I. Bentuk dari Benturan Pertama
Saat ini saya bekerja full time di sebuah Lembaga Swasta bernama As-Syifa Al-Khoeriyyah. Yayasan As-Syifa memiliki visi yang mulia; menjadi lembaga terdepan tingkat nasional dalam membangun, membina dan melayani masyarakat melalui bidang pendidikan, dakwah juga sosial. Tentu banyak "Benturan" terjadi saat bertugas, seperti deadline yang mencuat tiba-tiba dan harus menambah jam kerja, hingga kesilapan mengambil keputusan yang berujung disirap hati oleh "Yayasan". "Benturan-Benturan" ini membuat saya semakin belajar dan memahami akan kapasitas serta potensi yang ada di dalam diri.
Setiap tahunnya As-Syifa selalu mengadakan kegiatan Annual Performance Award, yang pada intinya memberikan penghargaan kepada Unit/Departemen terbaik, Guru/Musyrif terbaik, Staf terbaik hingga Operator terbaik sepanjang 1 tahun terakhir. Tepatnya tanggal 8 Januari 2024 pada saat apel pagi, saya mendapatkan "Bentuk" dalam wujud sebuah Piagam Penghargaan sebagai Staf Terbaik. Menjadi Staf Terbaik merupakan salah satu target Saya dalam bekerja diantara mimpi-mimpi lain. Dalam aktivitas apapun, target mesti menjadi hal yang fundamental karena dengan adanya target, destinasi yang kita tuju, jalannya menjadi lebih jelas dan terarah.
![]() |
| Penyerahan Piagam Penghargaan oleh Perwakilan Pengurus Yayasan As-Syifa Al-Khoeriyyah di Lapang Aula Mubarak, Subang (Senin, 8 Januari 2024) |
II. Bentuk dari Benturan Kedua
Ummu Fatahillah, seseorang yang sederhana, pekerja keras, optimistis dan tekun, yang pada saat ini sedang mendapat mandat mulia yaitu menjadi full time mom.
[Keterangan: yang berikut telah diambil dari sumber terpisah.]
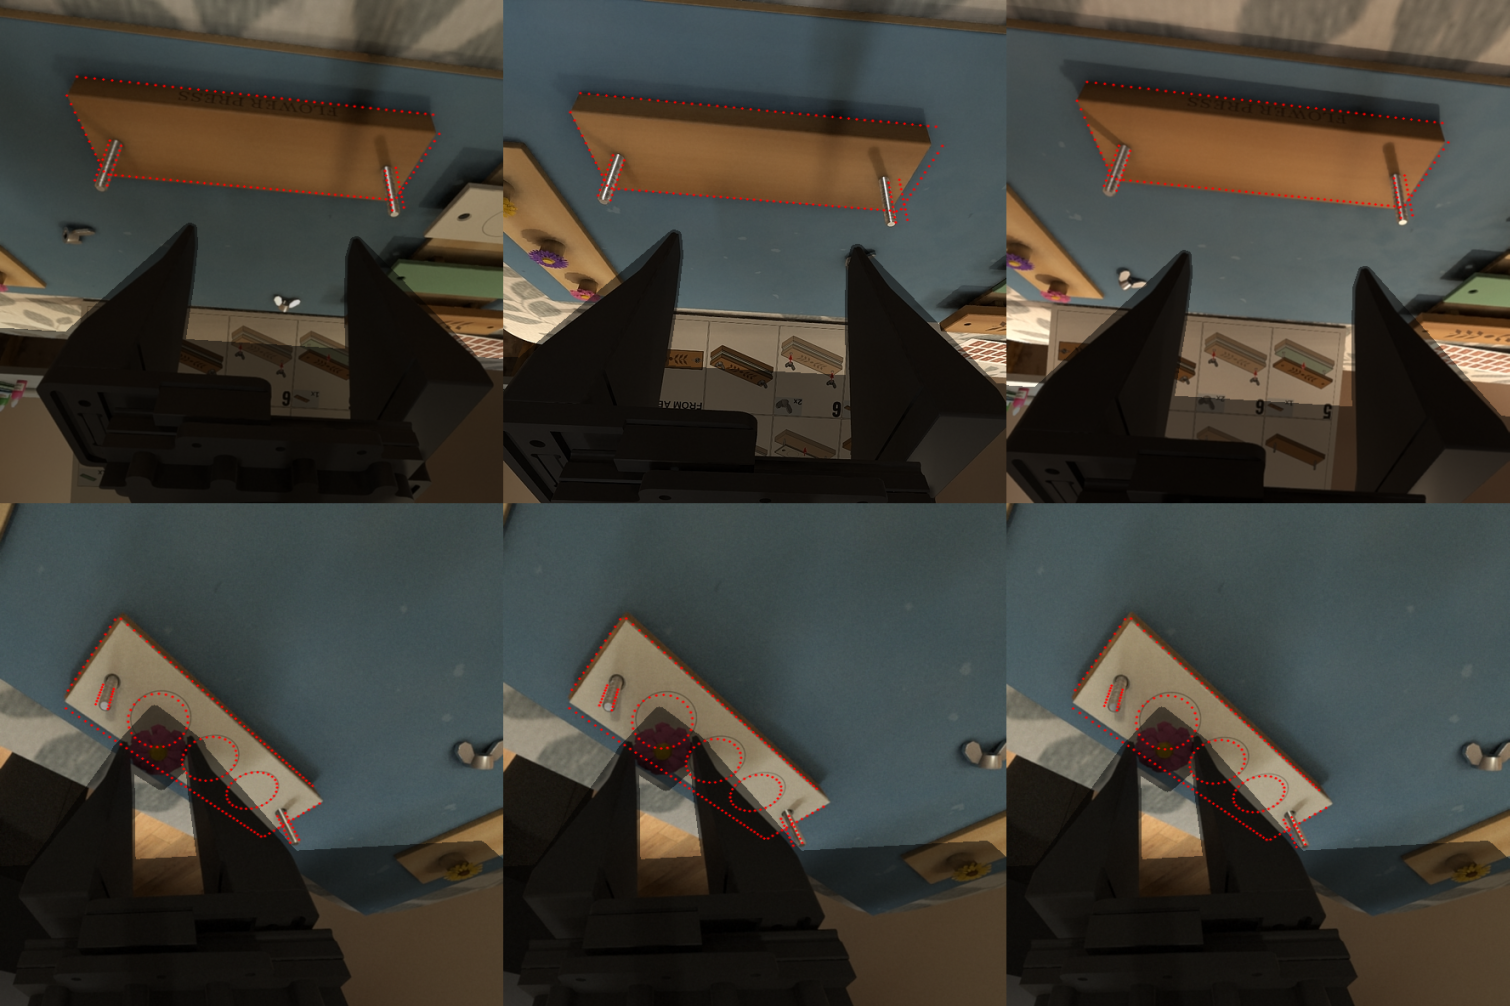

Bagi Saya, Ummu Fatahillah tidak hanya sekedar full time mom biasa, namun dibalik itu, Ummu Fatahillah adalah seorang working mom karena memiliki usaha sendiri dengan brand IFM Hijabku (Islamic Fashion Muslim).
Di Penghujung tahun 2023, Ummu Fatahillah mengikuti Kompetisi Perencanaan Bisnis yang digagas oleh Perkumpulan Organisasi Pengelola Zakat (POROZ) yang didalamnya terdapat tujuh Lembaga Amil Zakat (LAZ) dengan menggandeng Badan Amil Zakat Nasional (BAZNAS) RI. Maksud dari diadakannya kompetisi ini, supaya santri bisa menjadi pribadi yang mandiri dalam kegiatan ekonomi berbasis Syariah. Pendaftaran dibuka mulai tanggal 22 - 29 Desember 2023 dan Ummu Fatahillah merupakan peserta dari ratusan peserta yang menargetkan lolos Top Fifty untuk mendapatkan business training serta Uang Pembinaaan.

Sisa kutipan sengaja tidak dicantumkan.